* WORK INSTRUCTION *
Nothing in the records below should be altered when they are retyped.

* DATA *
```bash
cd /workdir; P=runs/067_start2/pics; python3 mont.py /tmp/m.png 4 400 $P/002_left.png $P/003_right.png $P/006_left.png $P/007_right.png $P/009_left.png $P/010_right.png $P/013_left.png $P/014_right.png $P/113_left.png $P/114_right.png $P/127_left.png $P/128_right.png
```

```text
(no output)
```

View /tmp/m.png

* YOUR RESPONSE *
```bash
cd /workdir; P=runs/067_start2/pics; python3 mont.py /tmp/m.png 4 400 $P/002_left.png $P/003_right.png $P/006_left.png $P/007_right.png $P/009_left.png $P/010_right.png $P/013_left.png $P/014_right.png $P/113_left.png $P/114_right.png $P/127_left.png $P/128_right.png
```

```text
(no output)
```

View /tmp/m.png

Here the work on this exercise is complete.